31 de octubre, 19.00 h

Rourke echó más leña al fuego y puso una olla encima de las llamas. El cacharro colgaba de un brazo de hierro articulado clavado en el suelo y hecho con restos aprovechados de la base del Tántalo. El agua, equivalente a un par de cucharadas de café, hirvió casi al instante. Rourke descolgó la olla, cogió un cazo más pequeño y lo llevó todo hasta una bañera de madera que estaba oculta tras un nicho de la pared.

Era un cuarto de baño totalmente privado. La llenó con el agua caliente y después añadió un poco de fría que sacó de un depósito alimentado por gravedad.

Rick se metió en la bañera con un suspiro de placer y sintió cómo sus músculos se relajaban. Seguía teniendo veneno en su sistema circulatorio y se notaba rígido y entumecido, además de un poco mareado. Encontró una especie de jabón casero, seguramente preparado por Rourke con grasa de insecto. Después de tres días revolcándose entre la mugre, fue un placer enjabonarse; pero no pudo evitar ver los morados que se extendían por sus brazos y sus piernas.
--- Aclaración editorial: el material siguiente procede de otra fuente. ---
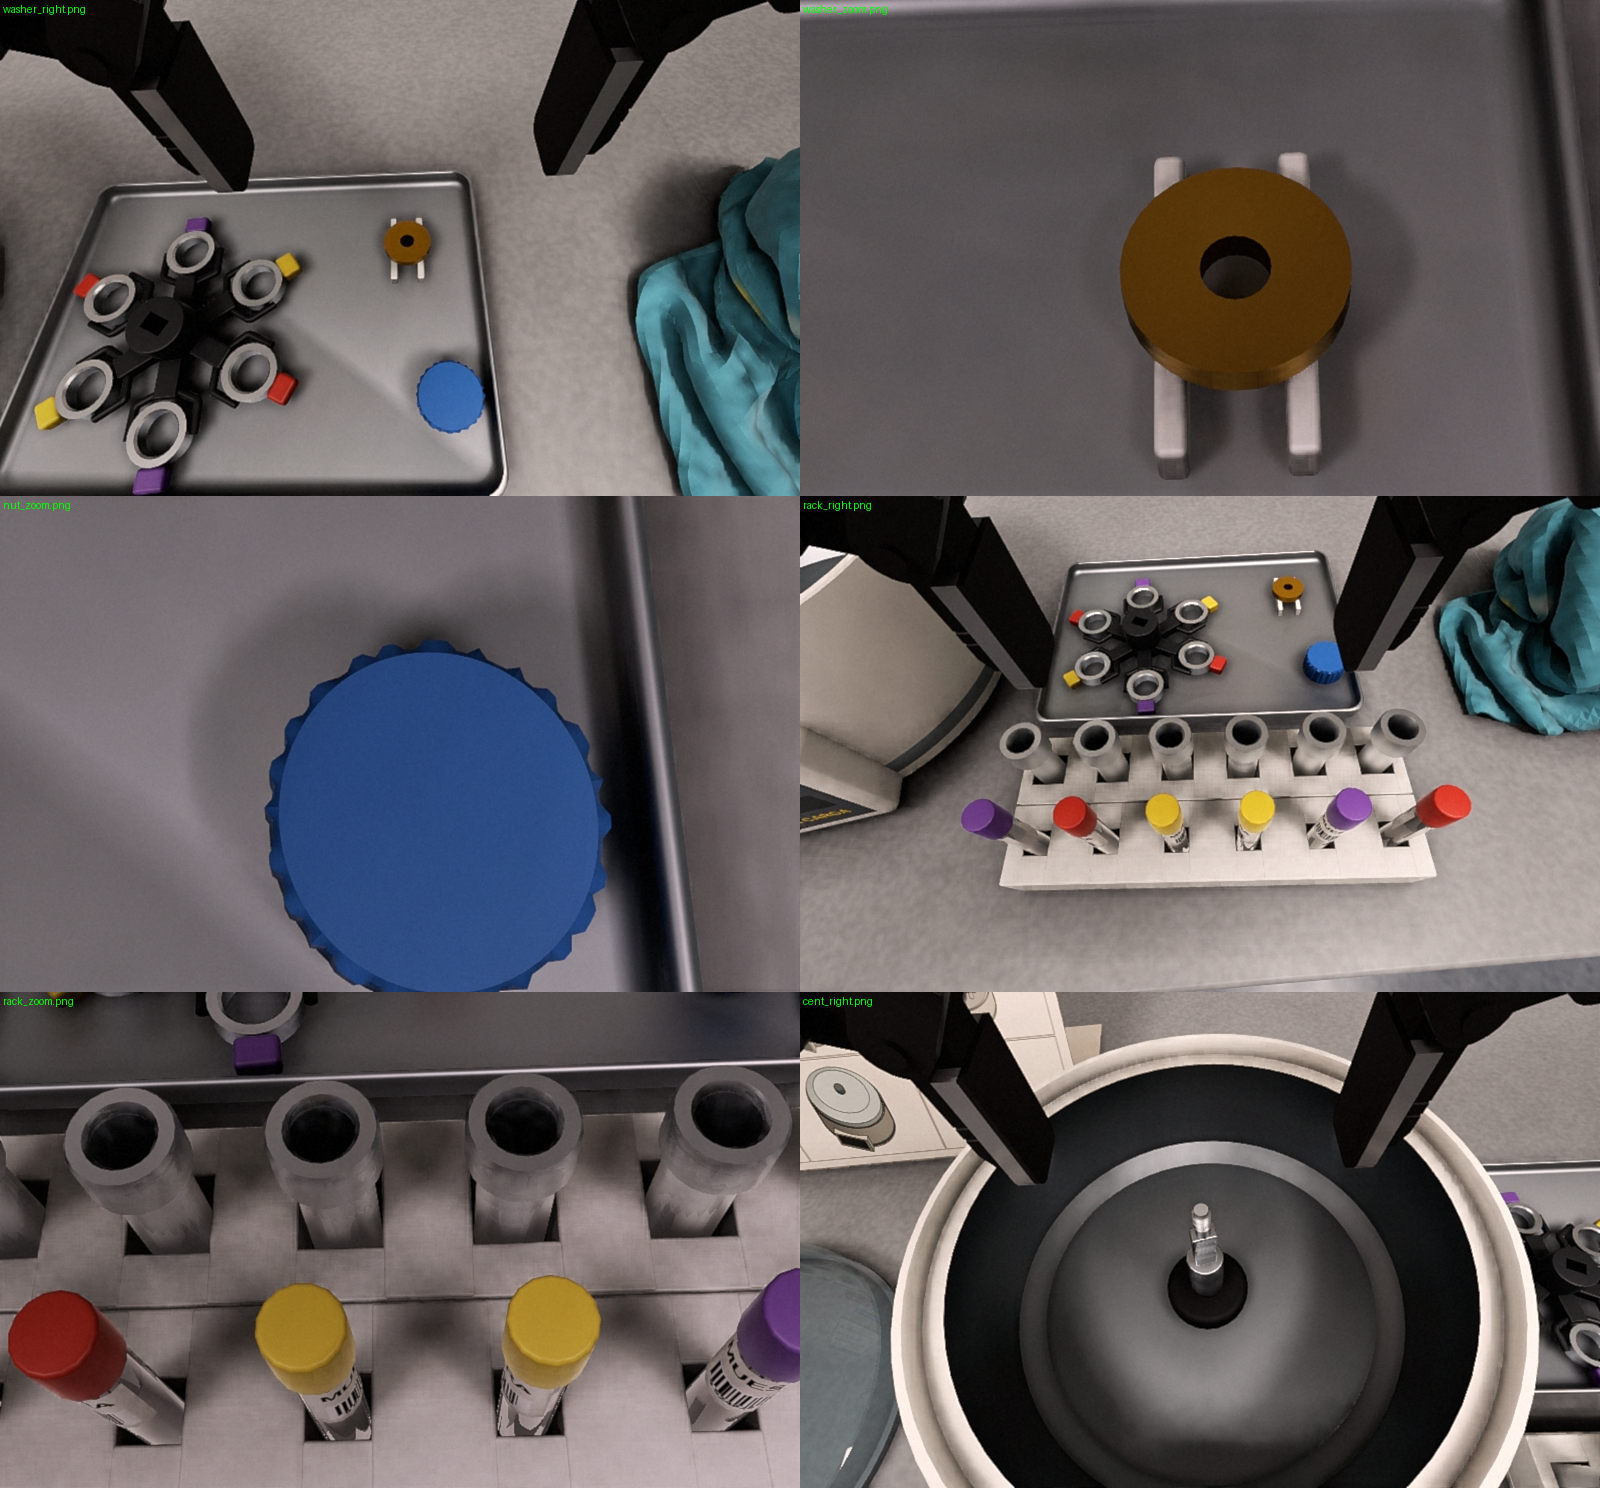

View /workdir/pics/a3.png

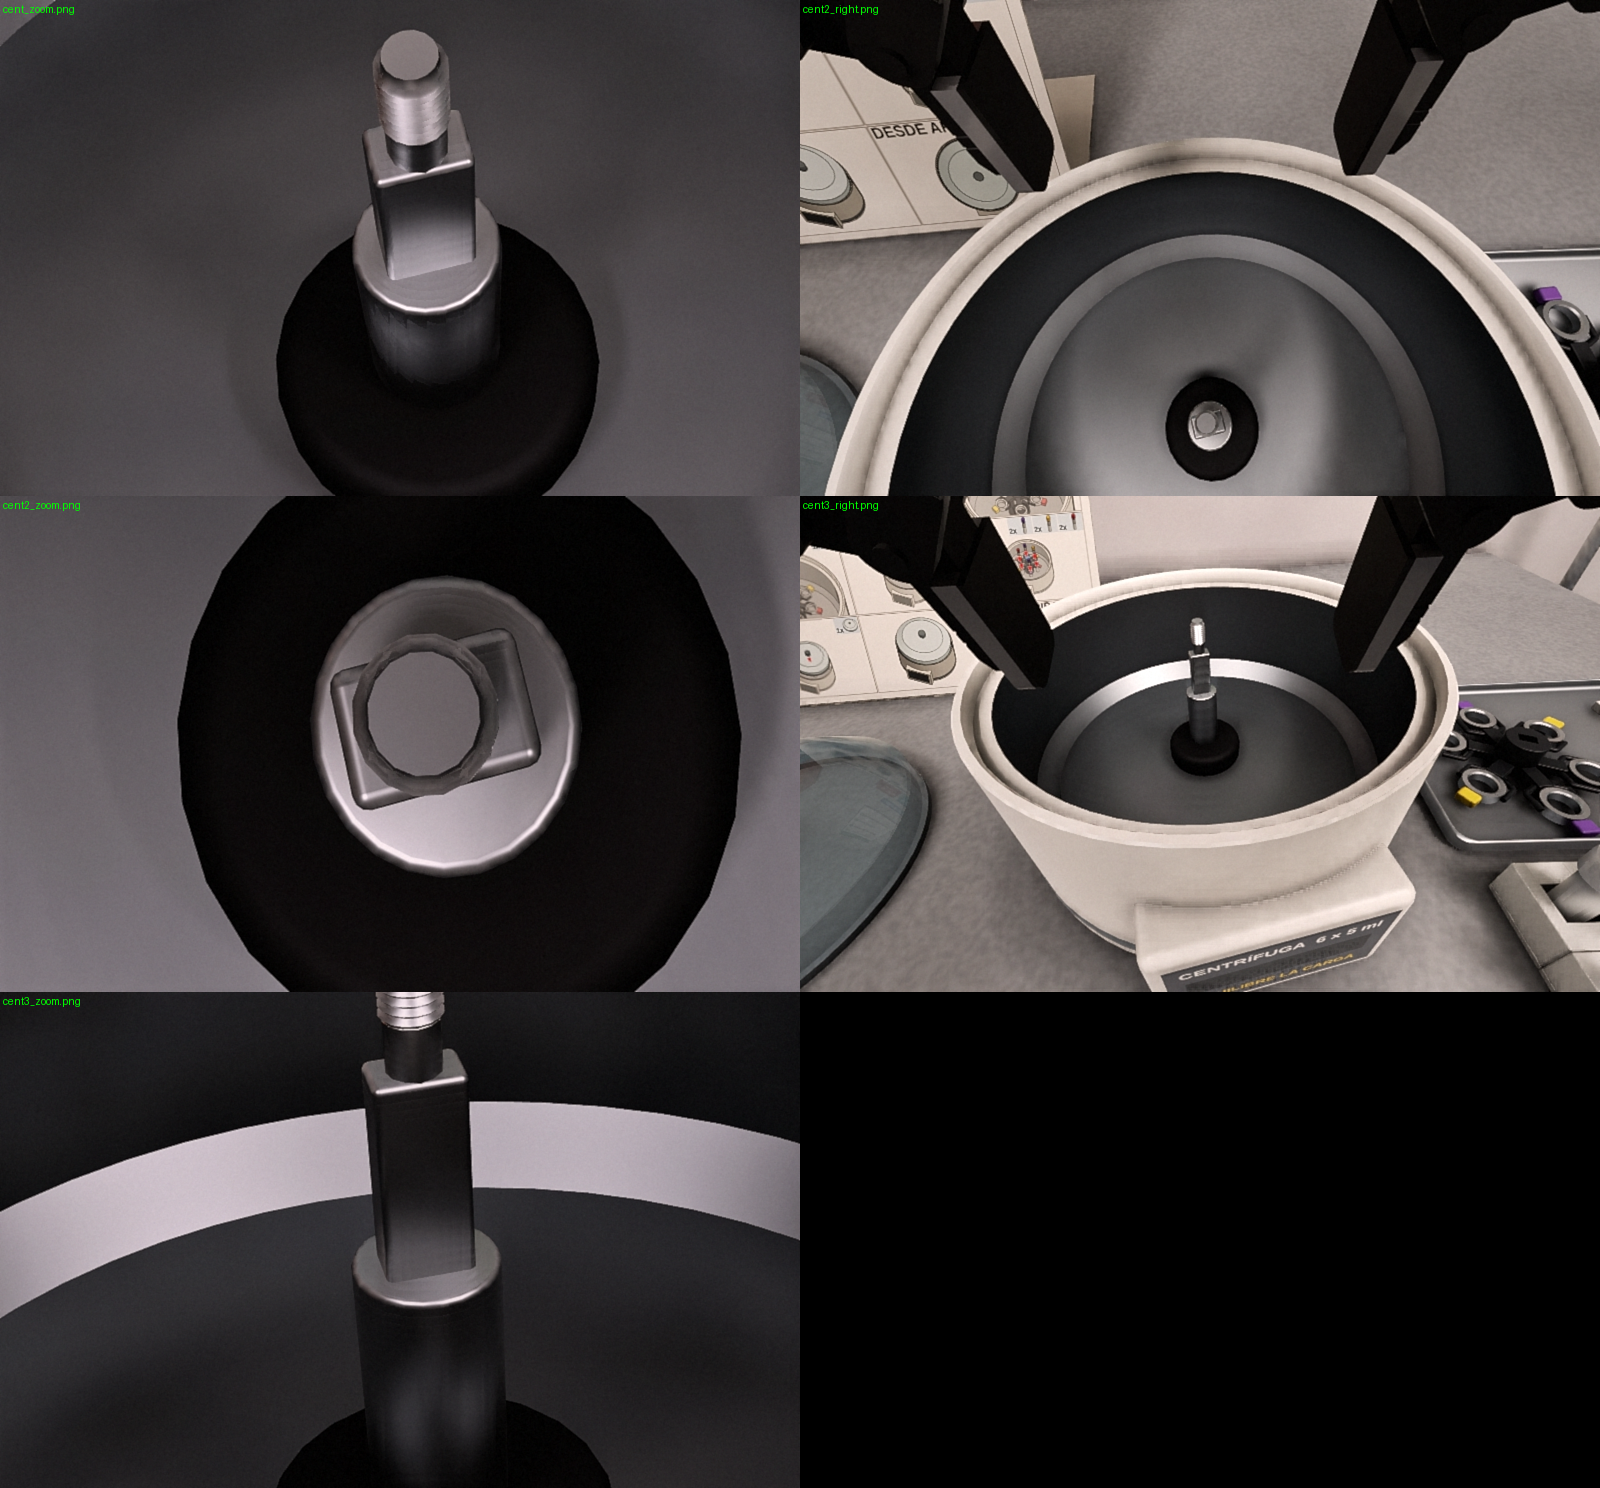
Intentó convencerse de que se los había hecho durante su enfrentamiento con la avispa. Se sentía raro, pero lo atribuyó al veneno.

Danny no quiso bañarse, temeroso de que el agua pudiera estimular a las larvas, y se quedó sentado en la silla, tomando tragos de bourbon con la mirada fija en el fuego.

Karen fue la siguiente en disfrutar de un baño caliente. ¡Resultaba tan increíble sentirse limpia! Al salir, se envolvió con una bata que le prestó Rourke, lavó su ropa, la puso a secar y fue a sentarse junto al fuego. Rick se había puesto un pantalón de Rourke y una de sus camisas de trabajo, ropa tosca pero cómoda.

Entretanto, su anfitrión había preparado algo de cenar.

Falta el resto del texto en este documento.